LZ: Si è vero, è stato tutto molto naturale. Invece per la produzione abbiamo voluto appositamente cercare dei suoni che dessero al concept una propria unicità, proprio come succedeva nei dischi di quel periodo in cui ogni album aveva i suoi suoni e questo, a mio parere, gli dava un ulteriore valore aggiunto.

Come mai un concept in un periodo di musica usa e getta e di singoli banali?
RP: ONE rappresenta il concetto di unicità; qualcosa che distingue ognuno di noi proprio come l’impronta digitale . Il “concept album” era il modo migliore per descriverlo; la narrazione di una storia insieme alla musica riesce sicuramente a trasmettere questo concetto in maniera più profonda.
MC: forse proprio perchè la tendenza è quella, si cerca di fare qualcosa che abbia più spessore. abbiamo comunque cercato di fare in modo che i singoli brani avessero una loro identità, anche a prescindere dal contesto generale. e poi, personalmente, il primo album per cui ho avuto una enorme passione è stato “Tommy” (The Who), che è IL concept album …
AC: E’ difficile rispondere a questa domanda in poche righe, comunque sia la musica non può prescindere da essere un incredibile mezzo di comunicazione, e ancor di più la formula del concept da la possibilità di esprimere un concetto in modo completo, proprio quello che serviva per ONE.
LZ: Fare un concept album è sempre stato un mio sogno fin da quando ho iniziato a cantare, non a caso i miei 3 album preferiti sono The Wall dei Pink Floyd, Operation Mindcrime dei Queensrcyhe e A Pleasant Shade of Grey dei Fates Warning. Certo, il concept richiede uno sforzo iniziale da parte dell’ascoltatore, però dopo diversi ascolti ha il potere di catapultarti in un’altro mondo per tutta la durata del disco e questa cosa mi ha sempre affascinato molto.
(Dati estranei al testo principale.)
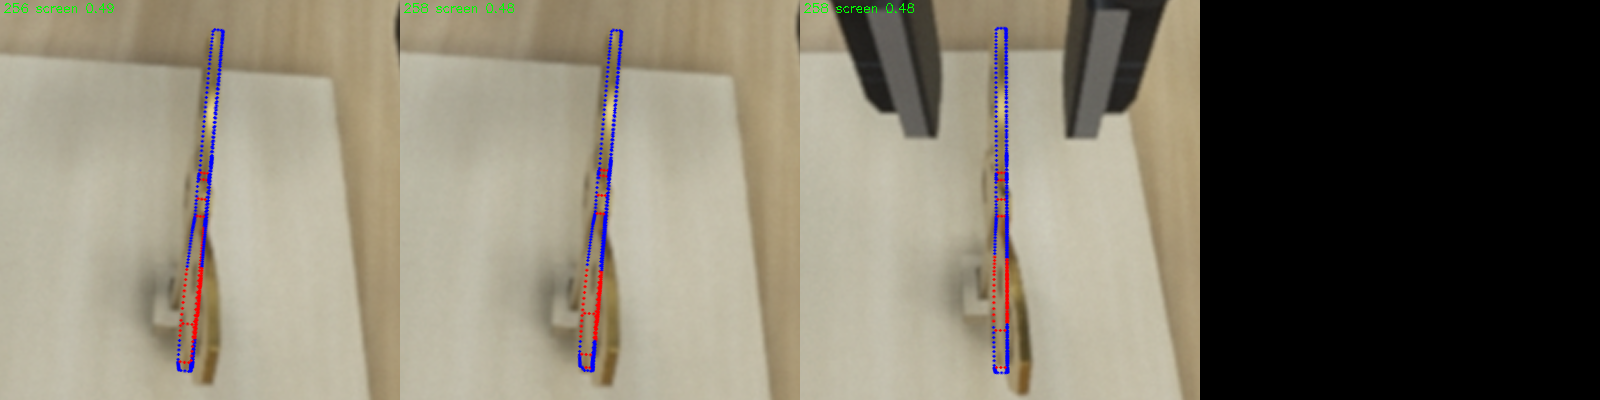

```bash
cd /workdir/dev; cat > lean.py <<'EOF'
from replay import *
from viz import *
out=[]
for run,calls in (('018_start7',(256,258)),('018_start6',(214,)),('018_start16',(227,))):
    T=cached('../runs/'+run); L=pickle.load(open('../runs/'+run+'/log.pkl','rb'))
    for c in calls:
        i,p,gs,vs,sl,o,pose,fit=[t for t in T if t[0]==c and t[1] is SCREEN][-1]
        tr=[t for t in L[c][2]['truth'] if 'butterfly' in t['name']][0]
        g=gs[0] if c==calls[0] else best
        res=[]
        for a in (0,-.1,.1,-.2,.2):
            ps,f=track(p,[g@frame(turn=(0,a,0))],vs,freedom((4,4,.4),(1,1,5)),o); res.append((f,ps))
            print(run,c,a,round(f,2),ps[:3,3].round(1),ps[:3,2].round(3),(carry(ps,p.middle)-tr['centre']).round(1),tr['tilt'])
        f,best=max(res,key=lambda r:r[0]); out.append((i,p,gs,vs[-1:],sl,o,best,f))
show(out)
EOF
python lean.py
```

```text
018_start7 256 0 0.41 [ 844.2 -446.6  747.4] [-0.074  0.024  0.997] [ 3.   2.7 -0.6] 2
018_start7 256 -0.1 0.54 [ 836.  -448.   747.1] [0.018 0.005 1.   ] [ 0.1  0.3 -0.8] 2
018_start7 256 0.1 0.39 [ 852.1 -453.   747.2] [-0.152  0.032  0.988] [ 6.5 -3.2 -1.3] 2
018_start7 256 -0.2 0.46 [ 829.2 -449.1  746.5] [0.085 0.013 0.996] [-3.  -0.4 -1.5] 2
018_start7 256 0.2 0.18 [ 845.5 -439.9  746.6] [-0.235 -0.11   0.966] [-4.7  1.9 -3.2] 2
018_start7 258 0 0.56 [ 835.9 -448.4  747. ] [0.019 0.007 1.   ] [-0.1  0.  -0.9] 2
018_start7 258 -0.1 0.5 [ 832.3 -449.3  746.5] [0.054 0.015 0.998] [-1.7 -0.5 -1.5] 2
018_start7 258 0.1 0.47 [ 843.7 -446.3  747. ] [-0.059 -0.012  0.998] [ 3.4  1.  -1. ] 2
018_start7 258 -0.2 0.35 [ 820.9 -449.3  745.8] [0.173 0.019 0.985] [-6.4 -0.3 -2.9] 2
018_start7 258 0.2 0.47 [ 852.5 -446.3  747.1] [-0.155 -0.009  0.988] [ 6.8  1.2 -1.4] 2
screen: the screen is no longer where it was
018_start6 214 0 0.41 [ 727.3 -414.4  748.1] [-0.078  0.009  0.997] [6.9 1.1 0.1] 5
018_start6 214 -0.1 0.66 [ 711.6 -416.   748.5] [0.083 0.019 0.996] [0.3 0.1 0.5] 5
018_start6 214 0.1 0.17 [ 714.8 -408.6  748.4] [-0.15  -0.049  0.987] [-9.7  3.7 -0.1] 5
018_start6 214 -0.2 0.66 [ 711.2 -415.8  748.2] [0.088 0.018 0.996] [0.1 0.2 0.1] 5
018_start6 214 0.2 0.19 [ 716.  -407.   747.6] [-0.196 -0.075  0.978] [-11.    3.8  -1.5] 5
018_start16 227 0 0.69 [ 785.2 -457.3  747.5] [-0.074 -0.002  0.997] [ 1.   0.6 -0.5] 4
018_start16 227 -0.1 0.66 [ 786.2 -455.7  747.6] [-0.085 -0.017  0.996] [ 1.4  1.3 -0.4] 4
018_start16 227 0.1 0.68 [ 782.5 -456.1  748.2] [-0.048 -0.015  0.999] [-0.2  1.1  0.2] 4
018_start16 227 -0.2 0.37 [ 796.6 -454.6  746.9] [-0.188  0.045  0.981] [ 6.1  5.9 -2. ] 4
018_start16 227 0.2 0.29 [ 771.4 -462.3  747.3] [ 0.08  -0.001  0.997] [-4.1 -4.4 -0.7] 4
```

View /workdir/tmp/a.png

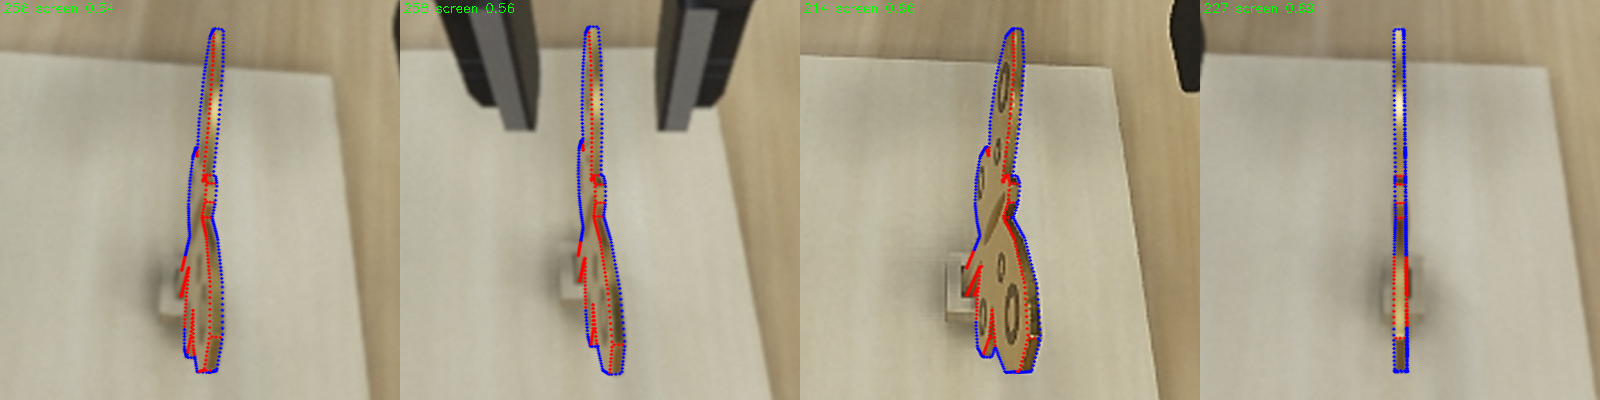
Di recente mi ha fatto molto piacere che diverse persone che hanno sentito l’album (e che solitamente non ascoltano questo tipo di genere musicale) ci hanno detto di essere rimaste catturate dal lavoro e dal discorso concept e ci hanno dato un feedback più che positivo.

Quanto coraggio serve nel 2013 per fare musica e fare il musicista?
RP: Molto coraggio, ma sicuramente risulta una sfida molto interessante.
MC: forse una volta ci voleva proprio il coraggio, ora credo ci voglia, più che altro, molta passione, soprattutto se lo si vuol fare prescindendo dalle tendenze del momento.
AC: Non parlerei di coraggio, è un po’ come quando ti innamori, non ti fai domande, non pesi mai ciò che è meglio o peggio…è ciò che desideri e basta.
LZ: D’accordissimo con gli altri, aggiungo solo che serve tanta pazienza e perseveranza nel far conoscere la propria musica, soprattutto quando si propone un prodotto di questo tipo che ha una certa complessità.

Prossimi impegni della Band?
Al momento siamo concentrati sulla promozione del disco nei vari spazi web e radio, invece per l’anno prossimo ci saranno diversi impegni live per promuovere il disco. Visto la natura del concept l’idea è quella di preparare uno show multimediale dove la combinazione di immagini, scenografie e suoni, renderà lo spettatore ancora più partecipe della situazione. Quindi lo spettacolo sarà non solo nei locali di settore ma anche nei teatri dove abbiamo avuto già diverse disponibilità.